In Re Brown

625 N.W.2d 744, 461 Mich. 1291
CourtMichigan Supreme Court
DecidedOctober 10, 1999
Docket111840
StatusPublished
Cited by94 cases

This text of 625 N.W.2d 744 (In Re Brown) is published on Counsel Stack Legal Research, covering Michigan Supreme Court primary law. Counsel Stack provides free access to over 12 million legal documents including statutes, case law, regulations, and constitutions.

Bluebook
In Re Brown, 625 N.W.2d 744, 461 Mich. 1291 (Mich. 1999).

Opinion

625 N.W.2d 744 (1999)
461 Mich. 1291

In re BROWN.

Docket No. 111840.

Supreme Court of Michigan.

October 10, 1999.

On order of the Court, the Judicial Tenure Commission having issued a December 15, 1999, Decision and Recommendation for order of discipline in response to this Court's November 2, 1999, remand order [ante, 1209], we again remand this case to the Judicial Tenure Commission for the articulation of standards of judicial discipline, and for the application of those standards to the instant case.
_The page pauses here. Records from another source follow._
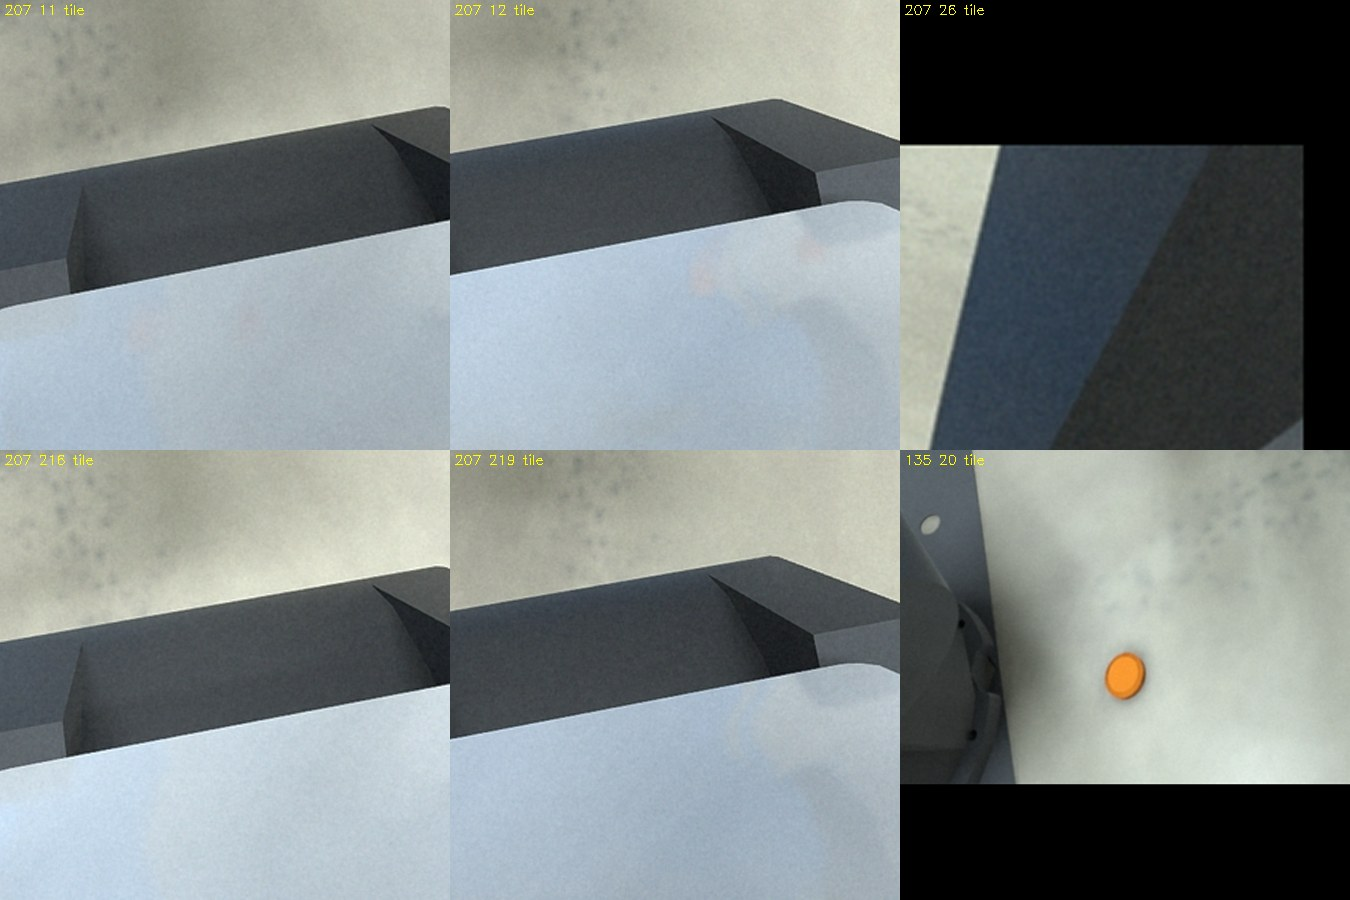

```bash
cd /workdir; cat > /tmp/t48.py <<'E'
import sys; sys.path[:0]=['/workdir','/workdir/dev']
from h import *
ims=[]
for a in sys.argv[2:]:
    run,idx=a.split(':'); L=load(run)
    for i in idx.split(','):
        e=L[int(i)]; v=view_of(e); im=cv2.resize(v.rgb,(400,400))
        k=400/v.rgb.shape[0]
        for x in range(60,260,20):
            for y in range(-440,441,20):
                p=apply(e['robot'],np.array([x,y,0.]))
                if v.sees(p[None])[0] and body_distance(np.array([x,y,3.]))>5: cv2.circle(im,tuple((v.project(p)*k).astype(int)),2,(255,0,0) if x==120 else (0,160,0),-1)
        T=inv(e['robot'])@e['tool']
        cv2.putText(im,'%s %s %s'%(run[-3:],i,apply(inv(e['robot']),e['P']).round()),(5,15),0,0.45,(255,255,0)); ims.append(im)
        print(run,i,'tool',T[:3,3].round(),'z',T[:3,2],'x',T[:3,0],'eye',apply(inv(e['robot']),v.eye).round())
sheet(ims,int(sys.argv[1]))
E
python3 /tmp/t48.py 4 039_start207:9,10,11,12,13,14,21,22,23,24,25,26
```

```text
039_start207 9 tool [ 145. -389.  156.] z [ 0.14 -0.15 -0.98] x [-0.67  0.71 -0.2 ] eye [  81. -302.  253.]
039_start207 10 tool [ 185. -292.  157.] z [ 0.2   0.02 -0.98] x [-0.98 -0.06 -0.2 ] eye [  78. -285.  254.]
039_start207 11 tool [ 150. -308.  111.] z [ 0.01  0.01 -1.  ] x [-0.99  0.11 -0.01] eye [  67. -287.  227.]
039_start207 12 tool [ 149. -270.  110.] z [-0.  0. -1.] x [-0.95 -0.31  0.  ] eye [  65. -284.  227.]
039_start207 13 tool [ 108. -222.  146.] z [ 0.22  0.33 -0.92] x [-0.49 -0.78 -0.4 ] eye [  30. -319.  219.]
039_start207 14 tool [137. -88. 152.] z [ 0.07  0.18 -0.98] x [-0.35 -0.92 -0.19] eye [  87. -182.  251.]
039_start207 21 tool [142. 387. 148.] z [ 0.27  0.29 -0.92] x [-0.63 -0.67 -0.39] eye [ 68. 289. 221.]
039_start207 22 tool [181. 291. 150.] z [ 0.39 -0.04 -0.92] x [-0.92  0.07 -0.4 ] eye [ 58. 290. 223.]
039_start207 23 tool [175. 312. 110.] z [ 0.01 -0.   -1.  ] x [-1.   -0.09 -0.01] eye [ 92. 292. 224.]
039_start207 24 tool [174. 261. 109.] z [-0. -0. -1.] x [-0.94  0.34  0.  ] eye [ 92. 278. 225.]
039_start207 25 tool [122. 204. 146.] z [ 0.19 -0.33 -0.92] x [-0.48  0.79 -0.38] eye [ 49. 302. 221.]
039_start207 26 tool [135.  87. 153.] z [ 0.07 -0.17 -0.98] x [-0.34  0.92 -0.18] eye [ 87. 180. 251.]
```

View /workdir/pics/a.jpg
Const. 1963, art. 6, § 30 provides for the establishment of the Judicial Tenure Commission, and that it may recommend judicial discipline. The constitution requires this Court, through its rule making authority, to implement this provision, which it has done in subchapter 9.200 of the Michigan Court Rules. In particular, this Court has specified the form in which the JTC is to render its decisions. MCR 9.221(B). Such a requirement exists so that this Court has the additional information necessary to perform its own constitutional function of judicial discipline under Const. 1963, art. 6, § 30(2). In this regard, we observe that this Court has the authority to require even agencies of the executive branch to render decisions in a form that allows for meaningful review. Woody v. Cello-Foil Products (After Remand), 450 Mich. 588, 597, 546 N.W.2d 226 (1996); Kostamo v. Marquette Iron Mining Co., 405 Mich. 105, 136, 274 N.W.2d 411 (1979).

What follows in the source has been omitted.